Democratic Progressive Party Legislator Fan Yun (范雲) and civic groups on Wednesday called on the Ministry of Education (MOE) to take immediate action to prevent foreign students from being forced to work as cheap labor.
An article published on Monday in The Reporter, a Taipei-based online news outlet, said that 16 Ugandan students enrolled at Chung Chou University of Science and Technology (CCUT) in Changhua County in 2019 worked as factory interns for long hours and low pay.
The students could not refuse to work due to substantial tuition debts, the report said.
The students had been promised scholarships and courses taught in English, but CCUT failed to provide either, it said.
Fan told a news conference in Taipei that the students’ experiences were not unique, but that the ministry had done nothing to effectively prevent such exploitation.
Taiwan Association for Human Rights secretary-general Shih Yi-hsiang (施逸翔) said the Ugandans’ case constituted human trafficking because of the forced labor.
Collines Mugisha, one of the Ugandan students, said he used to work more than 10 hours per day until he transferred to Providence University in Taichung last year.

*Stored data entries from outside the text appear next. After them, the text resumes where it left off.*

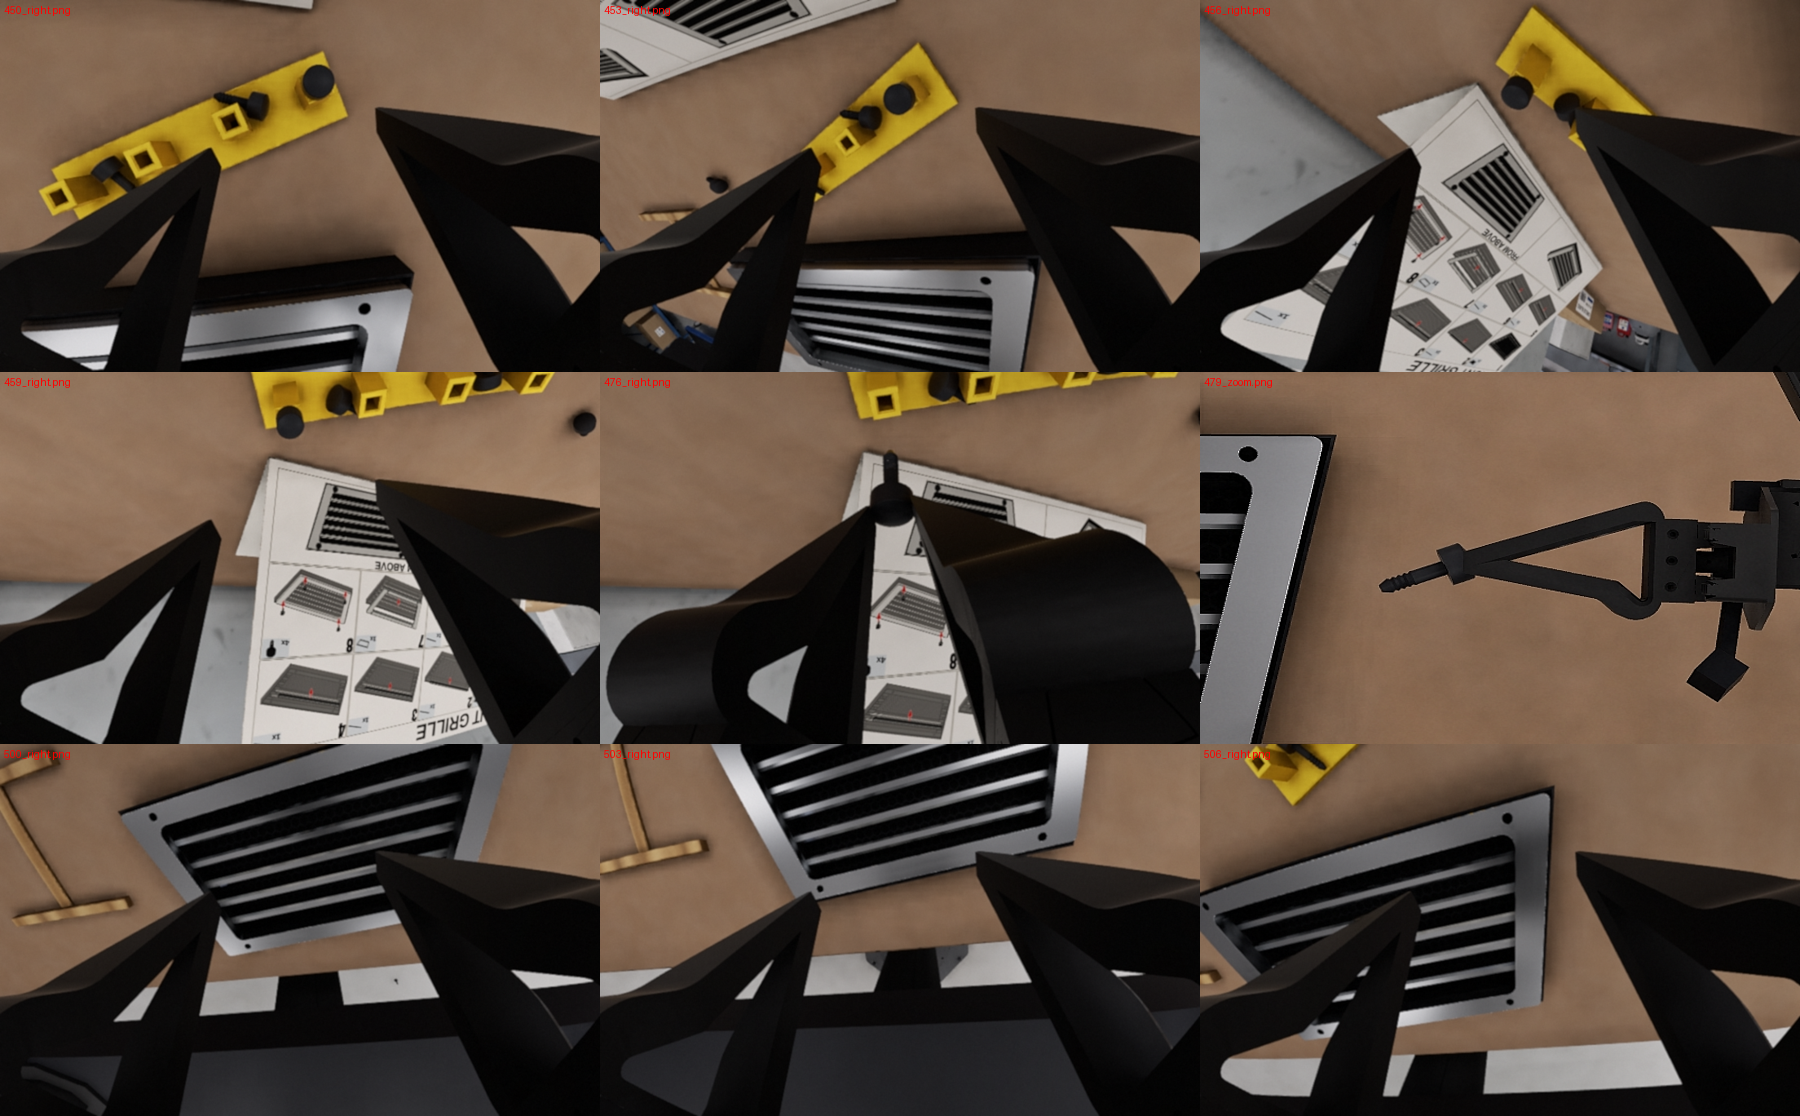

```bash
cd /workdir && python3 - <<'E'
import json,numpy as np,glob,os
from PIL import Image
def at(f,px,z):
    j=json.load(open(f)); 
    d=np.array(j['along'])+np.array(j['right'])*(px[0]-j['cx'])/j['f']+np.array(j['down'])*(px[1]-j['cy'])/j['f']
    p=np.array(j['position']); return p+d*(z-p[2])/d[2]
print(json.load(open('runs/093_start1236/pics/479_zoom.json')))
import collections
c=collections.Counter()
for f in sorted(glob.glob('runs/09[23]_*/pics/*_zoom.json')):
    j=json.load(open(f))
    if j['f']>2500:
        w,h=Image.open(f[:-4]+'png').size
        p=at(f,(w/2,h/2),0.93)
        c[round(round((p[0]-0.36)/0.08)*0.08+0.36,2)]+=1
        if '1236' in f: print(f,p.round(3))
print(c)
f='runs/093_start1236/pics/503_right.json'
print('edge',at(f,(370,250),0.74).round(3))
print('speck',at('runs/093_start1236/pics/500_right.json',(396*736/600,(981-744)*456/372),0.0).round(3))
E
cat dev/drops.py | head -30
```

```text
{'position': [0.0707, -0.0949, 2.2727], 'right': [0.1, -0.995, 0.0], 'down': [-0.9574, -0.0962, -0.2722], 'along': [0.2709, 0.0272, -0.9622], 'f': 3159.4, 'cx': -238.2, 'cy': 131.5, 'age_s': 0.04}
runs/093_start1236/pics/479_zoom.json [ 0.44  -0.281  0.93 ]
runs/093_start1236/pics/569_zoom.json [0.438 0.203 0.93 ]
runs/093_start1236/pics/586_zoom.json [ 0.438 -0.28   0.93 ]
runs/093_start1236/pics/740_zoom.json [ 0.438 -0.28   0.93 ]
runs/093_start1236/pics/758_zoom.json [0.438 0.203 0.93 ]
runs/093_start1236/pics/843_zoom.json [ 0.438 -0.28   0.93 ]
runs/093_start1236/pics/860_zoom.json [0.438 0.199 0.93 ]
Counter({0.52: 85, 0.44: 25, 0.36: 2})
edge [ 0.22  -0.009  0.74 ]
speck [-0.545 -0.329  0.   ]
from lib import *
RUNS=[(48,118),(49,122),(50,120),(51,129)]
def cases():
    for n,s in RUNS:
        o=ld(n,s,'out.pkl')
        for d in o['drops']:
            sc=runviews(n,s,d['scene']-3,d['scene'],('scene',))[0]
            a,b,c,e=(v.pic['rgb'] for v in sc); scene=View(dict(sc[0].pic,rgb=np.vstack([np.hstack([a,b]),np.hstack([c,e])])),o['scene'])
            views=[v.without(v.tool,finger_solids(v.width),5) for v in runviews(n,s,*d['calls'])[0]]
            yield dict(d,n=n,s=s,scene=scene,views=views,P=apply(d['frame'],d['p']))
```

Mugisha, who had hoped to study smart automation, said that he worked as a computer numerical control machine operator, a construction site worker and in logistics during his two years at CCUT.
Fan called on the ministry to launch an investigation, saying that it should offer immediate assistance to the Ugandan students still enrolled at CCUT.
The ministry should evaluate more carefully universities that want to recruit foreign students, and ensure that the schools can provide international students with suitable courses, as well as internship opportunities in line with the students’ area of study, she said.
The ministry said in a statement on Wednesday that a preliminary investigation showed that CCUT had committed “serious violations,” but failed to outline assistance it might provide the students.
In a separate statement, it said that it would report to prosecutors any university or employer suspected of trafficking foreign students or practicing forced labor.
The ministry has forbidden CCUT from recruiting foreign students and would cut the university’s subsidies, the statement said.
On Monday, a CCUT representative said that the university never promised to provide courses taught in English, adding that the school had set up scholarships, but it was possible that the foreign students did not apply for them or their applications were rejected.
The university declined to comment on reports that the Ugandan students were sent to factories to work long hours.